Many staff at Amazon are actually employed by employment agencies in casual or temporary jobs with no job security and no guaranteed incomes.
Using employment to meet fluctuating demand for labour is equivalent to selection at the dock gates in Victorian times and is casual labour of the worst kind.
Amazon pays its UK staff just above the national minimum wage of £6.31 per hour. Paying a minimum wage rather than a wage workers can live on obliges taxpayers to top up wages for staff with families.
Working families tax credit is a subsidy to a company like Amazon which pays little corporation taxes. Staff complain about a culture of bullying and harassment endemic in the ‘dataveillance’ that comes from staff being required to wear digital arm mounted terminals, AMTs, with no agreed protocols re breaks, speeds etc.
Requiring employees to wear AMTs and subjecting them to dataveillance, while denying them union rights, takes away the consent essential for the positive use of digital arm-band devices. Members say it is human automation – they are kind of robots with no say.

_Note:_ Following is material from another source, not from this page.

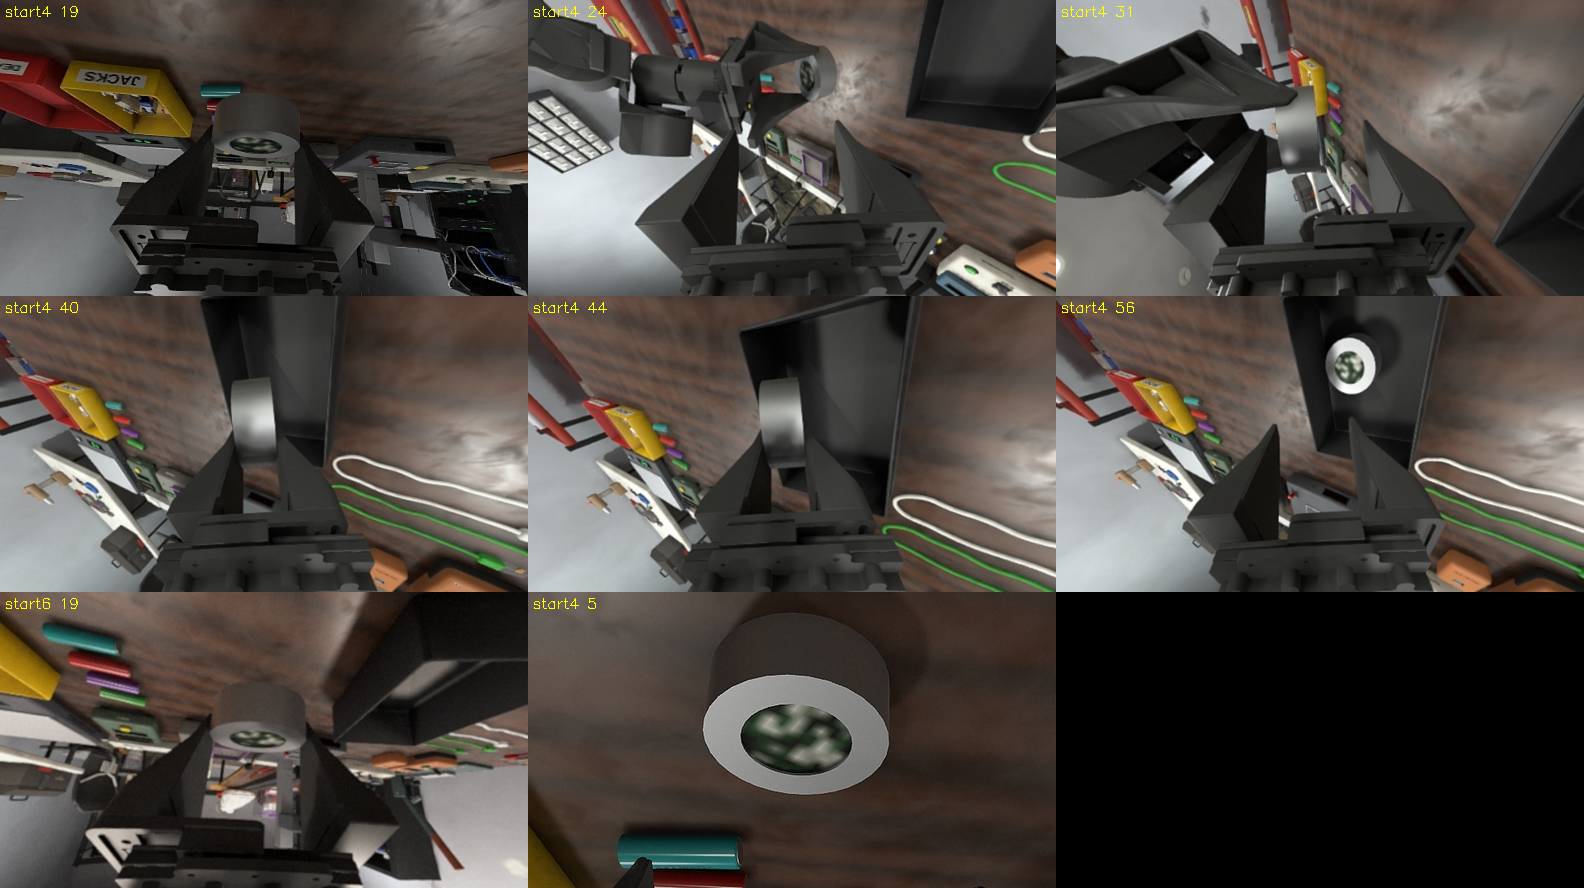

GMB says we need to work on improving ergonomics for our members and seek to ensure that Amazon pays proper taxes. In 2006, Amazon transferred its UK business to Luxembourg and reclassified its UK operation as simply an ‘order fulfilment’ business to qualify for lower taxes.
The Luxembourg office employs 380 people. The UK operation employs 15,000. GMB has called for this abuse to stop.
Meanwhile, responding to Wednesday’s publication by the Equality and Human Rights Commission of The Invisible Workforce: Employment Practices in the Cleaning Sector TUC General Secretary Frances O’Grady said: ‘This report shines a light on British businesses’ dirty secret – the appalling conditions faced by those who clean their offices and workplaces.
‘Cleaners across Britain face poverty wages, job insecurity and a lack of respect from their employer. Many do not get their legal entitlements to holiday pay or the minimum wage, and tackling this injustice by speaking up and joining a union often results in further persecution.
‘Agencies who employ cleaners – as well as the millions of businesses who use their services – have a duty of care to ensure cleaning staff are treated fairly. Living wage contracts are a great place to start.’
The non-domestic cleaning workforce is largely made up of women, migrant and older workers. Significant numbers of cleaners said they received no support when they complained of being harassed or bullied, and some said they were punished with extra work or worse duties for raising concerns.
Others said they were afraid to report problems for fear of losing their jobs, and a few workers said they were threatened with dismissal when they told their employer they were pregnant.
Despite the £8 billion contribution the cleaning industry makes to the British economy each year, large numbers of cleaners reported problems with under-payment or non-payment of wages.
This can drive them into poverty and indebtedness. The report identified examples of workers being sacked for complaining about not being paid in full and on time.
The industry has been the subject of extensive outsourcing since the 1970s and price competition has led to a general downward pressure on wages and working conditions.